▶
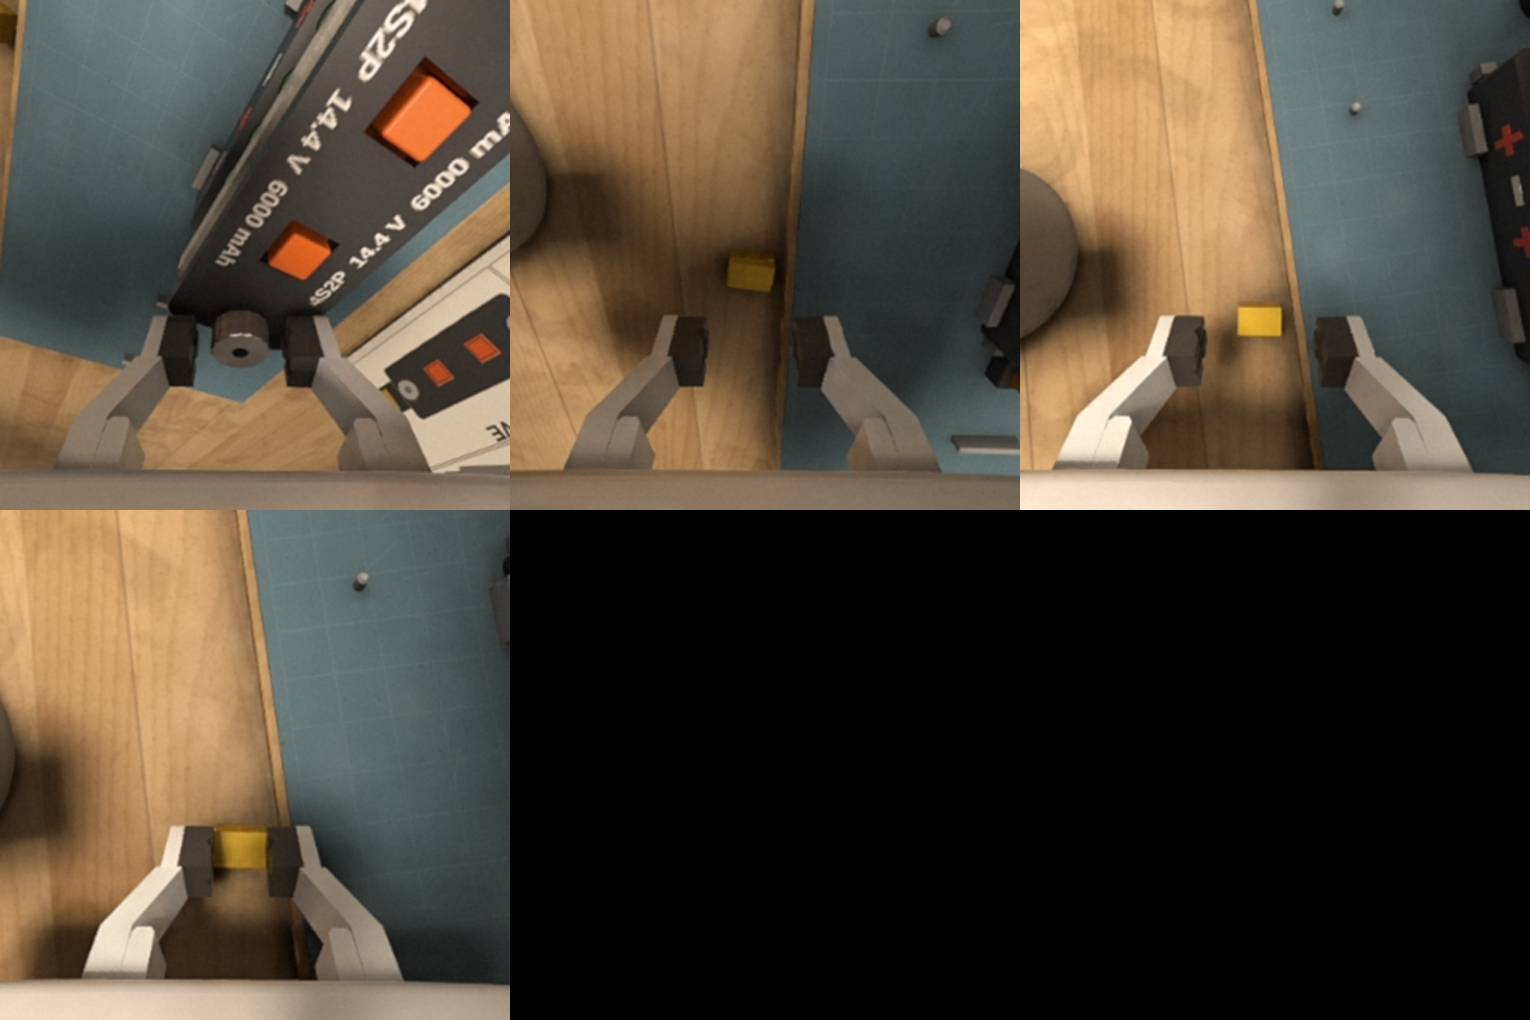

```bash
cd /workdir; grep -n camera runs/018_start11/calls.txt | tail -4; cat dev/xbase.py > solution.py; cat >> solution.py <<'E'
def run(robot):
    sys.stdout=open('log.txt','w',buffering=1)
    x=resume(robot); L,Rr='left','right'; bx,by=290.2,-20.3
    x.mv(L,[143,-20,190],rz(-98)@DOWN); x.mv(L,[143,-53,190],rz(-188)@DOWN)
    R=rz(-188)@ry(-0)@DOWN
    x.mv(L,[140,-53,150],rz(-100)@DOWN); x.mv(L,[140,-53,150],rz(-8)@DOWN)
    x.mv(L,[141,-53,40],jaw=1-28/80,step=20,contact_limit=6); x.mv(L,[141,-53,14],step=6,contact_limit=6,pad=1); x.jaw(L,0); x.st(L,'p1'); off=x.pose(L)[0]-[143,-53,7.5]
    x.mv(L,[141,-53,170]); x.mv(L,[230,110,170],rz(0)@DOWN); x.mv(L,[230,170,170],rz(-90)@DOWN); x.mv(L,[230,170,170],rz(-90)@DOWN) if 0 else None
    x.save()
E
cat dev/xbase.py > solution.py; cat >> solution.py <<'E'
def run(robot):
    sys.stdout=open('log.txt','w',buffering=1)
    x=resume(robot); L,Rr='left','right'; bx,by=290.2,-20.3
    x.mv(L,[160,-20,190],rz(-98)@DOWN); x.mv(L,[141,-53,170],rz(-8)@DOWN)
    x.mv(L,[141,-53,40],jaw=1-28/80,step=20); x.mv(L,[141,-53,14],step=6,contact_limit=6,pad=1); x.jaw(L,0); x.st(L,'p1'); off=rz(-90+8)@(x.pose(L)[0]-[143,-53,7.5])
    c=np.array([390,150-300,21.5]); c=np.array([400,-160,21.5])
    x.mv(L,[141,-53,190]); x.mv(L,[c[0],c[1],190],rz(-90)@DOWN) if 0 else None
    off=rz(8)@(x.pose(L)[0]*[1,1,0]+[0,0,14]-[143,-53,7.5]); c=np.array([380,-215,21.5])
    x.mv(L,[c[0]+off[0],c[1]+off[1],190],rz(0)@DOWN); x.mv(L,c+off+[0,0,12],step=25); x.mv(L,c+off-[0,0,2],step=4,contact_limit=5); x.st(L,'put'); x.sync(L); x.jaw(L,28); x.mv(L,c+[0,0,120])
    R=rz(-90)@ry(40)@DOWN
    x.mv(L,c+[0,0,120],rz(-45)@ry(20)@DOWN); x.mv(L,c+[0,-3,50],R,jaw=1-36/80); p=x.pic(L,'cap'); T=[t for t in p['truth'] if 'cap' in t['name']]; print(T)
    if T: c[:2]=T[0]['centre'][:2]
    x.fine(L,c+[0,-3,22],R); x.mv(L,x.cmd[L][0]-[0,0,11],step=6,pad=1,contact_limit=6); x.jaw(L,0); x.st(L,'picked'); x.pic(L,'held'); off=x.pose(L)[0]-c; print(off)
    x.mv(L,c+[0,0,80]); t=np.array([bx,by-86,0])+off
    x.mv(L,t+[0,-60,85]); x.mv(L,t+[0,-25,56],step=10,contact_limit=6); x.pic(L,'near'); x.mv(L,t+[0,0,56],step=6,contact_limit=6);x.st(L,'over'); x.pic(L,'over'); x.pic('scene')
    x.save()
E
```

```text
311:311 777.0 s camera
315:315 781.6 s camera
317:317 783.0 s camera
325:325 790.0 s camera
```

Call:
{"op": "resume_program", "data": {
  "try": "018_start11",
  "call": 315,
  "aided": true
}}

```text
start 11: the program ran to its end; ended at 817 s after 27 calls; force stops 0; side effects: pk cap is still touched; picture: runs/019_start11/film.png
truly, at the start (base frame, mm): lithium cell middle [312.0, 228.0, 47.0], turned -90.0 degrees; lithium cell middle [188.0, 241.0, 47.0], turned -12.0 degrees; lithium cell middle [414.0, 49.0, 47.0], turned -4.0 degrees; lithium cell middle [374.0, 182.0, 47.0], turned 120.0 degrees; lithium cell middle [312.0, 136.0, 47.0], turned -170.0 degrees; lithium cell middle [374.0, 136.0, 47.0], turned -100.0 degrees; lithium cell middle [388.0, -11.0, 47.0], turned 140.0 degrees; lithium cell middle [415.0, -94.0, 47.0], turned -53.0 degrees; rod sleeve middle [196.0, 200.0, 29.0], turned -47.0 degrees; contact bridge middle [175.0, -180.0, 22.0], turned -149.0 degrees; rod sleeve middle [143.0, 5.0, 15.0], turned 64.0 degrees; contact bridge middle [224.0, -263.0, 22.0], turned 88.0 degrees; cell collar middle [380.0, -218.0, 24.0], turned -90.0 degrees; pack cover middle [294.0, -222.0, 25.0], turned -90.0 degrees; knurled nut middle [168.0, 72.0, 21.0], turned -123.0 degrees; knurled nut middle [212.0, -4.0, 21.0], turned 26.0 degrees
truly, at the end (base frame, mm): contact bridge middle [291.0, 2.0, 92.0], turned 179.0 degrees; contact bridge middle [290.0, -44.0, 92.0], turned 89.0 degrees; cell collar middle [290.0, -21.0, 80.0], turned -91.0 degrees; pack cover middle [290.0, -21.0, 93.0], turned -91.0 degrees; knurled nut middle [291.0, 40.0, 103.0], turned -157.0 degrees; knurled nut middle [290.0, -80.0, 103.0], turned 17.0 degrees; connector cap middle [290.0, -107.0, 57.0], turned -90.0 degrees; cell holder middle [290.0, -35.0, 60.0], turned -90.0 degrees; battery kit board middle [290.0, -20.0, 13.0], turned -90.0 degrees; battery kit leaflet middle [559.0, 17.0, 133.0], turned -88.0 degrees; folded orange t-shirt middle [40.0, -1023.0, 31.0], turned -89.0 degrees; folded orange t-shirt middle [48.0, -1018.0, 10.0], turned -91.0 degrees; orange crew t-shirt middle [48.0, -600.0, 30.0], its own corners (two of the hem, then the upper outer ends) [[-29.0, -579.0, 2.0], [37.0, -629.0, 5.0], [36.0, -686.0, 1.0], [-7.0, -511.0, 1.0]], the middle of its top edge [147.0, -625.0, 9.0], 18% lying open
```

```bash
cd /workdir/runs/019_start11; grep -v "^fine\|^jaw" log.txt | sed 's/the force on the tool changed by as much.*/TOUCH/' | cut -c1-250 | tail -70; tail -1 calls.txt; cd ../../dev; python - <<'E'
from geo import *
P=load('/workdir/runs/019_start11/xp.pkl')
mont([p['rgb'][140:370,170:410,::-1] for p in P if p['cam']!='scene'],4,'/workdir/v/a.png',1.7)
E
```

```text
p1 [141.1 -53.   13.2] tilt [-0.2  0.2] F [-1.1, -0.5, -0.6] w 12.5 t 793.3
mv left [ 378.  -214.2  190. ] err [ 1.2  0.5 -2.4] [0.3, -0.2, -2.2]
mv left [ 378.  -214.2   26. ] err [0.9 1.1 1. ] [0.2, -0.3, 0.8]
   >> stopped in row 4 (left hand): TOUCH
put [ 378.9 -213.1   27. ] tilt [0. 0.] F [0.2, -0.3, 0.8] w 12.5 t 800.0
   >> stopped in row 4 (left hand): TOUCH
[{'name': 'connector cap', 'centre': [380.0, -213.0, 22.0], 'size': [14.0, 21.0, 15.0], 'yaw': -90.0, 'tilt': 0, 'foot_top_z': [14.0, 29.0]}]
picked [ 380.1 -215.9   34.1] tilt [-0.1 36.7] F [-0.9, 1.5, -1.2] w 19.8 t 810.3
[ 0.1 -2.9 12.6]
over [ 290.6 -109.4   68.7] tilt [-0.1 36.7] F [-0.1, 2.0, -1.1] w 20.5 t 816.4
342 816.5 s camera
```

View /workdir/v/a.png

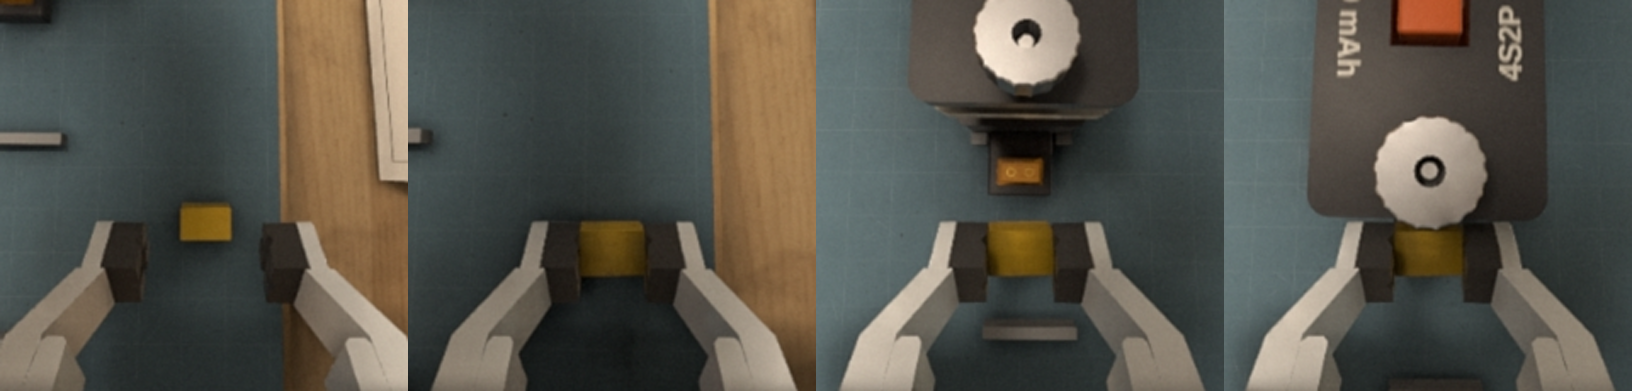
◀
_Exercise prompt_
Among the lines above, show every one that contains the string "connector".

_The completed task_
truly, at the end (base frame, mm): contact bridge middle [291.0, 2.0, 92.0], turned 179.0 degrees; contact bridge middle [290.0, -44.0, 92.0], turned 89.0 degrees; cell collar middle [290.0, -21.0, 80.0], turned -91.0 degrees; pack cover middle [290.0, -21.0, 93.0], turned -91.0 degrees; knurled nut middle [291.0, 40.0, 103.0], turned -157.0 degrees; knurled nut middle [290.0, -80.0, 103.0], turned 17.0 degrees; connector cap middle [290.0, -107.0, 57.0], turned -90.0 degrees; cell holder middle [290.0, -35.0, 60.0], turned -90.0 degrees; battery kit board middle [290.0, -20.0, 13.0], turned -90.0 degrees; battery kit leaflet middle [559.0, 17.0, 133.0], turned -88.0 degrees; folded orange t-shirt middle [40.0, -1023.0, 31.0], turned -89.0 degrees; folded orange t-shirt middle [48.0, -1018.0, 10.0], turned -91.0 degrees; orange crew t-shirt middle [48.0, -600.0, 30.0], its own corners (two of the hem, then the upper outer ends) [[-29.0, -579.0, 2.0], [37.0, -629.0, 5.0], [36.0, -686.0, 1.0], [-7.0, -511.0, 1.0]], the middle of its top edge [147.0, -625.0, 9.0], 18% lying open
[{'name': 'connector cap', 'centre': [380.0, -213.0, 22.0], 'size': [14.0, 21.0, 15.0], 'yaw': -90.0, 'tilt': 0, 'foot_top_z': [14.0, 29.0]}]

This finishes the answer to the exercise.